The first thing I noticed in Ethiopia, and an enduring image I’ll carry in my mind, is how hard people (and animals) toil.

I spent a lot of time being driven in trucks.  Along the side of the roads there were always streams of people walking.  If it took us an hour to get from Axum to Shire, how long did it take people to walk?  It was 90F and humid with no shade.  There were no sidewalks, just rock strewn shoulders.  People walked barefoot or in what appeared to be 99 cent flip flops or jellies. No one was carrying a water bottle or wearing sun glasses.  I’m sure they weren’t wearing sun screen.

Oh, and did I mention that they were all carrying enormous bundles of twigs, gallons of water, babies, rebar, small trees, or sacks of potatoes?  Men, women, children.  Old people, little kids.  I saw a girl who looked like she was four years old walking alone in the middle of nowhere, balancing a case or juice boxes on her head.  Did she ever wonder if this was normal, or okay?

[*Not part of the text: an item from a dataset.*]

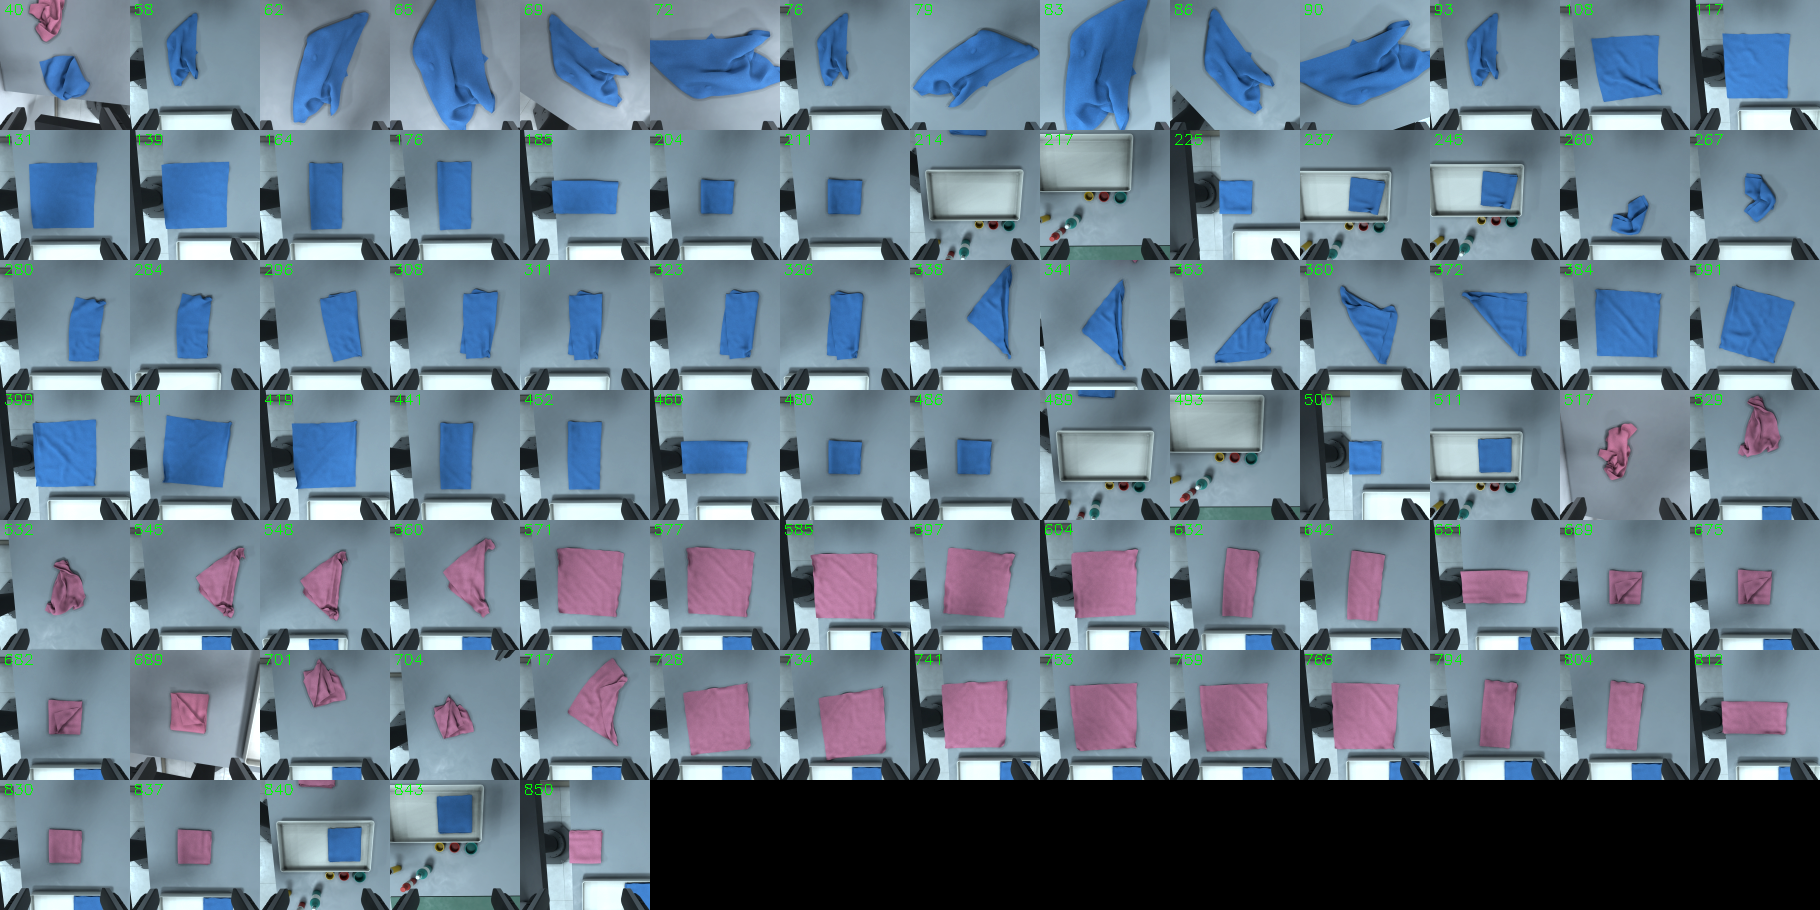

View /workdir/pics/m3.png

The lucky ones had camels or donkeys whose paniers were loaded with rocks or bricks or 5 gallon water jugs.  I rarely saw anyone riding a donkey or camel; they’re reserved for transporting heavy loads and riding one probably would seem frivolous.

The Ethiopian roads are probably better than what we have in the US—maybe due to not undergoing the freezing and thawing of winter. They’re smooth and black and look like they were laid down yesterday.  And yet there is very little traffic.  No one can afford a car.  In a week there, I only ever saw one passenger sedan.  Everything else is one of four things: a commercial truck, a bus, a white NGO Toyota Land Cruiser, or a Bajaj.  These diesel powered three wheeled vehicles that taxi people around for short distances.  I believe they’re called tuk-tucks in India and cocos in Cuba.  Anyway, don’t bother looking for a taxi because there are none.  And no worries about running a red light, because there are no stop lights of any color, stop signs, or signs pointing the way to anything.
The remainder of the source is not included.